5 thoughts on “Victory

    • It depends on what kind of animals you have problems with. The only “wild” animals we have had visit our garden are rabbits, cats, birds, and of course insects. We have a lot of clover and dandelions in our lawn area, which the rabbits prefer to eat over our vegetables. However, my sister has had problems with them in her neighborhood with a Homeowners’ Association and “weeds” in their lawns are frowned upon. So if you have problems with rabbits, maybe try making sure there are plenty of other things for them to eat. It’s not always about keeping them out and all the food for ourselves — ideally we should grow enough for ourselves and them, although I know this is not always possible.

      The neighborhood feral cats are our current and biggest problem. The population has seemed to explode over the past year or so. Since our town has no animal control or animal shelter to take care of the cats for us, we are stuck trying to handle it ourselves as humanely as possible. Honestly we are still unsure about what to do about them — which is upsetting when they use our yard for a litter box.
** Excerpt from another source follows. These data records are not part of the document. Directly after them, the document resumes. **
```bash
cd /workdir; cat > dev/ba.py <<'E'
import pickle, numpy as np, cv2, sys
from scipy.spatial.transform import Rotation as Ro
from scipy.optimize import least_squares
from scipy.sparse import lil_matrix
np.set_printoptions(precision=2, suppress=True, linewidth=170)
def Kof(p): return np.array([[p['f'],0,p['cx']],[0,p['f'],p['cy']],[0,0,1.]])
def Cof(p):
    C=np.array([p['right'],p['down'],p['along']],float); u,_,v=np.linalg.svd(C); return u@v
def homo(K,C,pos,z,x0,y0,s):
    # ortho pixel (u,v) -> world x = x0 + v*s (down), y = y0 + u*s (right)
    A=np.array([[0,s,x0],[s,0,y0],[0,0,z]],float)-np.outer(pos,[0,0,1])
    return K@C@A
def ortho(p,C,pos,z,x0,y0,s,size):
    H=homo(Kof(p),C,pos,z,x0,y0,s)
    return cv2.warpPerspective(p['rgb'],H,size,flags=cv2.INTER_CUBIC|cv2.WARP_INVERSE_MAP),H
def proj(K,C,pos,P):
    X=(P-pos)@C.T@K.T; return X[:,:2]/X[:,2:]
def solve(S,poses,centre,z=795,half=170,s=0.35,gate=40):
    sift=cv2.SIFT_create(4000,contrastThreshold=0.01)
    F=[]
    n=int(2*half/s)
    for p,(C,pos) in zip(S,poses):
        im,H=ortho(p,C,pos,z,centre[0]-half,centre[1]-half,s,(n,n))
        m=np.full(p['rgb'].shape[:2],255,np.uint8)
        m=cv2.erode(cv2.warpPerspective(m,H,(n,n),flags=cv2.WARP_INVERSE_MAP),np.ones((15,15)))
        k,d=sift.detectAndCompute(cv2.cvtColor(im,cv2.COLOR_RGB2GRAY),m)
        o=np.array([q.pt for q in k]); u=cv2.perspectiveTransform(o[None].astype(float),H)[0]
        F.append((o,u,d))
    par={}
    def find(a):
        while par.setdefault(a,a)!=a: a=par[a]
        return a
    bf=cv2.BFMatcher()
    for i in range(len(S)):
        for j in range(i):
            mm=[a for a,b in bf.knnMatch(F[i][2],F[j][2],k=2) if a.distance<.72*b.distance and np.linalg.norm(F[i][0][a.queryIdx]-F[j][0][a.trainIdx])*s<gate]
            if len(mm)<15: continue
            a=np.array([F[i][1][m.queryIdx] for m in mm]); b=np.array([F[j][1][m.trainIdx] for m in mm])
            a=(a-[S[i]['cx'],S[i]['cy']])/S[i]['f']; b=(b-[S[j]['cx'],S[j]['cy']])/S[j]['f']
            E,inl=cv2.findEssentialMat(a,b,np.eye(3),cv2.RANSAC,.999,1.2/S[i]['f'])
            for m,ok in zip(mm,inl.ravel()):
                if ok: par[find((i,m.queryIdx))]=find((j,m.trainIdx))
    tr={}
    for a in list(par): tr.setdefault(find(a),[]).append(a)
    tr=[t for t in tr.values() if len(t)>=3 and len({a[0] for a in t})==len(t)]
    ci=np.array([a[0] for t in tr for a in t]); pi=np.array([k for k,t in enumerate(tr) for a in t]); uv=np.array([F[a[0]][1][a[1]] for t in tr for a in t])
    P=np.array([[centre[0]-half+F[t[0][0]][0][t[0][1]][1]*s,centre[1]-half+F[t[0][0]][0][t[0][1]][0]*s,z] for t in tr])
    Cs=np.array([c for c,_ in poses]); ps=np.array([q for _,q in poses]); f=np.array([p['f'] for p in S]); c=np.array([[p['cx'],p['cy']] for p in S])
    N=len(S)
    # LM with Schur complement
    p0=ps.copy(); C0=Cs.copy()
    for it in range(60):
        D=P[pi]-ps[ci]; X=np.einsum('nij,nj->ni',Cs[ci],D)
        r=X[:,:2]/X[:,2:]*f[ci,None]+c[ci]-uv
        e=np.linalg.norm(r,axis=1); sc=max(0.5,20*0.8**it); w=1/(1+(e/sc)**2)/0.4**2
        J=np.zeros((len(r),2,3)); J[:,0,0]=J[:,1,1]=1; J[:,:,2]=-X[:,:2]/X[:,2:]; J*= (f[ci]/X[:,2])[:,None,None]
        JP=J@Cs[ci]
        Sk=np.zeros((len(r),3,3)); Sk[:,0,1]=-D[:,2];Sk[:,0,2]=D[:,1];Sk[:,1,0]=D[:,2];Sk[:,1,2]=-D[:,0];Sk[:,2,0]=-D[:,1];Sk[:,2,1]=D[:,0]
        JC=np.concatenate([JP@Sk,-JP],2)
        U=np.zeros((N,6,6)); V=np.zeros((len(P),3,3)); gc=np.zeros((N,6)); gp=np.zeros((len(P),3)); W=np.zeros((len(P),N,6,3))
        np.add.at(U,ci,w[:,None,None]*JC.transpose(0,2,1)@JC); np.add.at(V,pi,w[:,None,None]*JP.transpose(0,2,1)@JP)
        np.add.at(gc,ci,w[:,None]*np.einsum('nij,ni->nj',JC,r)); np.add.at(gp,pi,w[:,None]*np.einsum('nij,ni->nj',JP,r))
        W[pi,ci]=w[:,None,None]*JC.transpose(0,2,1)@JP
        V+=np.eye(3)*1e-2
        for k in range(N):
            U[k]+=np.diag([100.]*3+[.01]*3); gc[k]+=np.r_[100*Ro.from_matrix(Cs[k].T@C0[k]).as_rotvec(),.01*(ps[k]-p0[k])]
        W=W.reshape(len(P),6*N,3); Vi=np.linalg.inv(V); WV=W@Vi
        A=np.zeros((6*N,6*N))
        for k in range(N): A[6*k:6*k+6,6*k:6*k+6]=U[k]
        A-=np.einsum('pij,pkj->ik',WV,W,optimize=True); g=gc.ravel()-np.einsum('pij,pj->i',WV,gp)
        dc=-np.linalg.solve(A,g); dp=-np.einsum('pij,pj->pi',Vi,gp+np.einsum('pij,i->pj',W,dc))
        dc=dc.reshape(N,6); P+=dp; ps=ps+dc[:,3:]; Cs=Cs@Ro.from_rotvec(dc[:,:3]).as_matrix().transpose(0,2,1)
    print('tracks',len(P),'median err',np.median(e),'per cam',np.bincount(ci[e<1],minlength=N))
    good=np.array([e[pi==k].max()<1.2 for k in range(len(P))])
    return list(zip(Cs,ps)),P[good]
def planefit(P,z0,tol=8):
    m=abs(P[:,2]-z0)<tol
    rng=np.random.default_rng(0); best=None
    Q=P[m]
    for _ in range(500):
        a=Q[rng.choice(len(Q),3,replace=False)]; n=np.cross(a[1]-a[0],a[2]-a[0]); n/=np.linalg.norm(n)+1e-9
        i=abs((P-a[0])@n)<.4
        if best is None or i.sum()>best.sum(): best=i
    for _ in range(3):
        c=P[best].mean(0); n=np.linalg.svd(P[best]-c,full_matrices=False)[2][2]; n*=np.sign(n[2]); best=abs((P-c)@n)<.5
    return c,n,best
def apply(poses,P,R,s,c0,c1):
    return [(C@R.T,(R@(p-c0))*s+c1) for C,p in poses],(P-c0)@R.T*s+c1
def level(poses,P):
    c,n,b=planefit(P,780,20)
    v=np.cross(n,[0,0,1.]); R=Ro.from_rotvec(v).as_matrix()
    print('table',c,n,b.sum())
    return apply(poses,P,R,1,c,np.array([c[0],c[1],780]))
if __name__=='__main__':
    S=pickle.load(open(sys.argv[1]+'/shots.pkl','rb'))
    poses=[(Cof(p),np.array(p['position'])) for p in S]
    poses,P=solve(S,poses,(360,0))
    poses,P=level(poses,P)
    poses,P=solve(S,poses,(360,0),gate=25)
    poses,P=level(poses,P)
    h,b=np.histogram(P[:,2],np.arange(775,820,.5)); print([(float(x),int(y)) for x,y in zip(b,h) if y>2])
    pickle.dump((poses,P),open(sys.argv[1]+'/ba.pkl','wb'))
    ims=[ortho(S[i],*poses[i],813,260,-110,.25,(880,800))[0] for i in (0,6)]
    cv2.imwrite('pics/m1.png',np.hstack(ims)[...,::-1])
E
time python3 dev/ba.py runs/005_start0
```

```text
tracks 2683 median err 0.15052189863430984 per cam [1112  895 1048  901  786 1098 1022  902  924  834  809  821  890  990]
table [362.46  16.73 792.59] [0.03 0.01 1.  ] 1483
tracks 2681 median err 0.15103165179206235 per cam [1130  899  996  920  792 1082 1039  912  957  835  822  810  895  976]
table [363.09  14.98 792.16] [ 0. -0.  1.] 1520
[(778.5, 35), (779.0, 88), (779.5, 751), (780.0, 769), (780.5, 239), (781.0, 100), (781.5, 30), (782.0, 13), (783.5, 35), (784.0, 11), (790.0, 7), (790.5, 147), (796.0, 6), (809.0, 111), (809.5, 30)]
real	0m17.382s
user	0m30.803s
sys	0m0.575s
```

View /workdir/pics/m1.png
      If you have problems with birds eating your fruit crops, trying bird netting over the plants or growing other kinds of fruits or seeds that they like or have a few bird feeders with a variety of options for the multiple species which may grace your outdoor space.

      Insects — biodiversity is always a great way to make sure you have a good amount of helpful insects to take care of some of the harmful insects for you. We will be getting chickens this spring to also help with the insect population in our garden. They are great at foraging and controlling insect populations while at the same time getting healthy protein for themselves.

      I hope at least some of this was helpful! Healthy soil, organic and natural growing methods, biodiversity, and having enough to share are always great places to start in having a productive garden free of pests.

      • Thanks for your response. My main problem are birds and squirrels, but it seems you have no squirrels where you are. I’m really glad you’re getting chickens though, they are great animals to have!

      • Squirrels do frequent our yard…I guess they are not much of a problem, so I completely forgot about them! The only things those rascals have ever taken are the heads from our sunflowers (so we just plant a lot of them) and the seed from the birdfeeders.

      • Oh yeah, the squirrels here love the seeds from bird feeders. I guess the solution is just to plant double what you need! And distraction plants. I’ve thought about maybe building a greenhouse, but that would be quite costly.